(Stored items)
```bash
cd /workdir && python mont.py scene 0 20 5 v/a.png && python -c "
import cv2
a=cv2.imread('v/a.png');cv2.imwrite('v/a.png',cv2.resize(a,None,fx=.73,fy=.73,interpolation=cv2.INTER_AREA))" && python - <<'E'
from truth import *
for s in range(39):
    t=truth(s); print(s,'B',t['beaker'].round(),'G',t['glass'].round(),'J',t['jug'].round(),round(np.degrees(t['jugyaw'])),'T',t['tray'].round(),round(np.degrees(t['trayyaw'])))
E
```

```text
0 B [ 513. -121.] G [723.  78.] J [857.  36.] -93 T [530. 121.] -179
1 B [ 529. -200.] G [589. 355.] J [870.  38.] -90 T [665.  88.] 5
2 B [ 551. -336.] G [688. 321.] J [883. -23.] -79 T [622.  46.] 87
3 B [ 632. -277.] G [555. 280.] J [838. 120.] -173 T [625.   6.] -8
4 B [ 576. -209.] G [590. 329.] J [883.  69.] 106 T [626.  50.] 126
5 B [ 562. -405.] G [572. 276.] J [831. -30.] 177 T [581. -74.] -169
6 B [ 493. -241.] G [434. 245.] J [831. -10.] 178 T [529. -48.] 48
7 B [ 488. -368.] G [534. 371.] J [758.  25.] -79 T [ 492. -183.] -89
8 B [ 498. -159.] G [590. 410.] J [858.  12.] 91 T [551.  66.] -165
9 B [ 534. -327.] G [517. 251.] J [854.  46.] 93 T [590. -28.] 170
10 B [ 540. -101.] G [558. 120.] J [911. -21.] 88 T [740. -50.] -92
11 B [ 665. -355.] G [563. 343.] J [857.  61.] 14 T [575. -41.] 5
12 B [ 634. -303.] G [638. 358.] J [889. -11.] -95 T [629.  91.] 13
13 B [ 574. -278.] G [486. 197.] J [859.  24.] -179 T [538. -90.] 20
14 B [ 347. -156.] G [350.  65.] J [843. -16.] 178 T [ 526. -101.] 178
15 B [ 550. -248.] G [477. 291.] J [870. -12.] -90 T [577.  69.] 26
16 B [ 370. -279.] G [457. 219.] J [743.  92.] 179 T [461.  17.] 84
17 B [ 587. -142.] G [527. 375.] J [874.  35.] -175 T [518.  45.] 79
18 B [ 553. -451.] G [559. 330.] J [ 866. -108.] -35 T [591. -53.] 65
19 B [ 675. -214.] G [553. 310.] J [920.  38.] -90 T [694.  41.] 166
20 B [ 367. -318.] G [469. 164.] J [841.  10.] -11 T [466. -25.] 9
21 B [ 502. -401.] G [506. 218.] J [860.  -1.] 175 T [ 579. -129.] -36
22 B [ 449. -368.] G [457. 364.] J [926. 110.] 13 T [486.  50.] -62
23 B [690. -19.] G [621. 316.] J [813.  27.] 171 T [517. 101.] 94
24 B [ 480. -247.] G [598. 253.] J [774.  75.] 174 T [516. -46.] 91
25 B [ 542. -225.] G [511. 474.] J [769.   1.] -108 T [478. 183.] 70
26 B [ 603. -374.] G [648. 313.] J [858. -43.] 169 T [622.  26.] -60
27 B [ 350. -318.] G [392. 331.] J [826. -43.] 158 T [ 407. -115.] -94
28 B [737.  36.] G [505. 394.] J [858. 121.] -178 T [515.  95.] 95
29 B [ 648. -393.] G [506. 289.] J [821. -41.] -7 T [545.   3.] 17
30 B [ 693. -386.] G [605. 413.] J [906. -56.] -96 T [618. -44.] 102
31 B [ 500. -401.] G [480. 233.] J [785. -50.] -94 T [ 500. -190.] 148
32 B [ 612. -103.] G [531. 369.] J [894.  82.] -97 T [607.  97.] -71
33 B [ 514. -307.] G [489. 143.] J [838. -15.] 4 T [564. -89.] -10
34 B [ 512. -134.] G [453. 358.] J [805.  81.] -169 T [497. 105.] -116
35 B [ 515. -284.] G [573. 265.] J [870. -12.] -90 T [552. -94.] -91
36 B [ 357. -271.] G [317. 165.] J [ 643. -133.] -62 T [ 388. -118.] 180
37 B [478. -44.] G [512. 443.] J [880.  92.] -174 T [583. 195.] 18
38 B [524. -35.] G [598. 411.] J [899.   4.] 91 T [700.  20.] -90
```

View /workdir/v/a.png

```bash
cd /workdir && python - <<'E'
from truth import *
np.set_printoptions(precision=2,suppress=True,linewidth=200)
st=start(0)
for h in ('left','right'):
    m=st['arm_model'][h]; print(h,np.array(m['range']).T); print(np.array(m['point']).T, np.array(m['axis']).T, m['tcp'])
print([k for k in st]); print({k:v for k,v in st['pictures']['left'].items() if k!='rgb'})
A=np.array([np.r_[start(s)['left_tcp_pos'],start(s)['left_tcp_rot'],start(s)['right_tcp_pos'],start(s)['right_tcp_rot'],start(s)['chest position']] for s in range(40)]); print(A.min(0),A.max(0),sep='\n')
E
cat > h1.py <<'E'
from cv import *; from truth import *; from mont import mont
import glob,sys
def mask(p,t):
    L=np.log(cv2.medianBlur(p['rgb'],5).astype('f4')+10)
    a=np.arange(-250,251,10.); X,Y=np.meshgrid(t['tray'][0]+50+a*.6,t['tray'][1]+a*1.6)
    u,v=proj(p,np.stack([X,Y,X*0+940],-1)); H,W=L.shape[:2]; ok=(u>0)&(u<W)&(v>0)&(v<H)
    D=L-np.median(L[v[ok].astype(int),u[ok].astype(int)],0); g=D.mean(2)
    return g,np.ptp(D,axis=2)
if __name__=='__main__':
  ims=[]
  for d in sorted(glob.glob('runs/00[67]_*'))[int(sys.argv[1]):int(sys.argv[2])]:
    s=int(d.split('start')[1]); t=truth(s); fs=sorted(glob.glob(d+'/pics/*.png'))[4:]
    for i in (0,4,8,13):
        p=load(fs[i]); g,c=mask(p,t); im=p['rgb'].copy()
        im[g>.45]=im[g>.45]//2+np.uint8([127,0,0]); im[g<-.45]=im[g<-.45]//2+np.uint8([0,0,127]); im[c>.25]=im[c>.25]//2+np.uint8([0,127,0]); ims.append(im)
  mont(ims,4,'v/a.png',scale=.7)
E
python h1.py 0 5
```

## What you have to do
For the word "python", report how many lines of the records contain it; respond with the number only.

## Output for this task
4